Arizona drops DEI statements from all university job applications
The decision followed a report from the Goldwater Institute which found that 80% of job openings at public universities had a DEI component.
The Arizona Board of Regents announced it would remove diversity, equity, and inclusion statements from state school job applications.
The Arizona Board of Regents plans to remove diversity, equity, and inclusion statements from state school job applications following a report from a conservative think tank.
The Goldwater Institute’s report, entitled: “The New Loyalty Oaths: How Arizona’s Public Universities Compel Job Applicants to Endorse Progressive Politics,” found that applications for up to 80% of job openings from the state’s publicly funded schools include a DEI component.
The organization called for the elimination of such statements, which it referred to as “ideological screens.”
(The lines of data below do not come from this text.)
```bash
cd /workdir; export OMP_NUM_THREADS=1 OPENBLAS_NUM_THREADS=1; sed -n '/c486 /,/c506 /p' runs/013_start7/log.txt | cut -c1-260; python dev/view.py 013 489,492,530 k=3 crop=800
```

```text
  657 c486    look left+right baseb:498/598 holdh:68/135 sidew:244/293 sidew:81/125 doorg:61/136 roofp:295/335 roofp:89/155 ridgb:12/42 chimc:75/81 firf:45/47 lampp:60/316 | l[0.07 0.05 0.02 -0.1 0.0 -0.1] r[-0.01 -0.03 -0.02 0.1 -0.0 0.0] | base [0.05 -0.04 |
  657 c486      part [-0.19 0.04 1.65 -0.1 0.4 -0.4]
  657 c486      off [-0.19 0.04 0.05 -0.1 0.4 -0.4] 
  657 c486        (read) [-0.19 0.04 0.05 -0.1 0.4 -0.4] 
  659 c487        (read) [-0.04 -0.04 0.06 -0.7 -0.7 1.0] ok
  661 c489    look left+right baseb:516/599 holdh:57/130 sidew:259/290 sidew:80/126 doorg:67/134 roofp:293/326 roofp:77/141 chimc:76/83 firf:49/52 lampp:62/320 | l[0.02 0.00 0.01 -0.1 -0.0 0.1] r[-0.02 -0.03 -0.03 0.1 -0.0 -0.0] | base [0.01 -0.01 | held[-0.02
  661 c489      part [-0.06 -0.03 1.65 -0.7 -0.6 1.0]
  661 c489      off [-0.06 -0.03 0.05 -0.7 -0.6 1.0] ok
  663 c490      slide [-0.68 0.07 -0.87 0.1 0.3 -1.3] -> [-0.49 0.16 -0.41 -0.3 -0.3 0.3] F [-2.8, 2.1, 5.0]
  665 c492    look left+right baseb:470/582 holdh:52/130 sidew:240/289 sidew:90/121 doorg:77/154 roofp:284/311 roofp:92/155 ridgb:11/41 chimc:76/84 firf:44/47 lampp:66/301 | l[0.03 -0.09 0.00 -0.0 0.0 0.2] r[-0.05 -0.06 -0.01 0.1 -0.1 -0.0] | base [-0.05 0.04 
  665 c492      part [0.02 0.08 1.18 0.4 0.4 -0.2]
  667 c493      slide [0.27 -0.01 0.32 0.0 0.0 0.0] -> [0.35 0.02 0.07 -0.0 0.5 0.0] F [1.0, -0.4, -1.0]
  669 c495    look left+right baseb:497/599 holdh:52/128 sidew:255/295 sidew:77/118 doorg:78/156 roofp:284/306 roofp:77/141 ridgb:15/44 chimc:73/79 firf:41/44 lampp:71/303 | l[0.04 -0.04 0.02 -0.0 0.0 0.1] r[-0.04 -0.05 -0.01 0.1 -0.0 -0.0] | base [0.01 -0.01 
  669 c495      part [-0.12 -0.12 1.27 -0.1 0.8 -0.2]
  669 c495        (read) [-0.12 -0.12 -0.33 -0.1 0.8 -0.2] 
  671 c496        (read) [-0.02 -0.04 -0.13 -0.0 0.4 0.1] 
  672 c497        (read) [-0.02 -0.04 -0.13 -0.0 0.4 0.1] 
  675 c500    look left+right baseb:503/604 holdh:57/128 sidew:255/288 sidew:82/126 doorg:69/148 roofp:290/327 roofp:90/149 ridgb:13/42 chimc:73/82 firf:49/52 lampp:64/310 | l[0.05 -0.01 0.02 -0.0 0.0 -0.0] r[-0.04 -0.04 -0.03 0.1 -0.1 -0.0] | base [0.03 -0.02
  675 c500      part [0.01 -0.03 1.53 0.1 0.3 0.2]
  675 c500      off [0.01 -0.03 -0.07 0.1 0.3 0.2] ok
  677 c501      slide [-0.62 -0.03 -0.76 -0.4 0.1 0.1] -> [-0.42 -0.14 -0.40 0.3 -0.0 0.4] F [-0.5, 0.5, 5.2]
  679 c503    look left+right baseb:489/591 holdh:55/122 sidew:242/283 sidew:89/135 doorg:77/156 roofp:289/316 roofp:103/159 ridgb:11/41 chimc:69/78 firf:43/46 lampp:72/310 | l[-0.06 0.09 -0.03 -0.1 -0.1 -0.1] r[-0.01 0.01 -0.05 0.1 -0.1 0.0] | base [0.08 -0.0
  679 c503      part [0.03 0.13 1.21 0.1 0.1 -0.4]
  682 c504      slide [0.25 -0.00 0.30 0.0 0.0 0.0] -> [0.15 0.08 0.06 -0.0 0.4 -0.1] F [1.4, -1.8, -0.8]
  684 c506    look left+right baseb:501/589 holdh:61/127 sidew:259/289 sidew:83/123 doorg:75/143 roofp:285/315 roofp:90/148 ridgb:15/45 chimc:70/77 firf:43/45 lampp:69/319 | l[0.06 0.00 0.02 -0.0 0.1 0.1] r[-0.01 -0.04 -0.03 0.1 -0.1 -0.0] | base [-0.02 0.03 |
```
“It is imperative, therefore, that the Arizona Board of Regents (ABOR) and/or state lawmakers protect faculty, students and applicants from these tests by prohibiting their use in Arizona university operations in a manner similar to the Institute’s model policy solution,” the Institute said.
[Related: REPORT: The faculty DEI statement is ‘The New Loyalty Oath’]
This “model policy solution” refers to a four-part plan devised by the Goldwater Institute called the “Stop Critical Race Theory and Racial Discrimination in Public Schools Act,” the second part of which is titled “Prohibiting the Use of Diversity Statements as Political Tests in the Hiring of Public Employees.”
The state seems to be adopting this policy, at least in part, as DEI statements will no longer be part of the hiring process at any of its publicly funded institutions.
In a statement to the Arizona Republic, the Board of Regents denied that the DEI pledges were ever a required component of applications, but several job postings seem to dispute this. In its report, the Goldwater Institute mentioned openings for assistant teaching professors of mechanical engineering and geography at Northern Arizona University that required applicants to submit “a statement of teaching philosophy including evidence of teaching effectiveness or interest and commitment to diversity and inclusion.”
[Related: University system drops DEI statements, rubric from hiring process]
A May job posting for a postdoctoral research scholar at Arizona State University asked applicants to write “A statement addressing how your past and/or present potential contributions to diversity and inclusion will advance ASU’s commitment to inclusive excellence.”
The Goldwater Institute celebrated the decision in an August 8 press release. “This is a huge victory for academic freedom and the First Amendment,” President and CEO Victor Riches said. “The Goldwater Institute is continuing to show the nation how to defeat the destructive ideologies that are crippling colleges and universities.”
Arizona is not the first state to do away with these required statements. Campus Reform previously reported on Texas’s recent abolition of the practice with the passage of Senate Bill 17.
All parties mentioned herein have been contacted for comment. This article will be updated accordingly.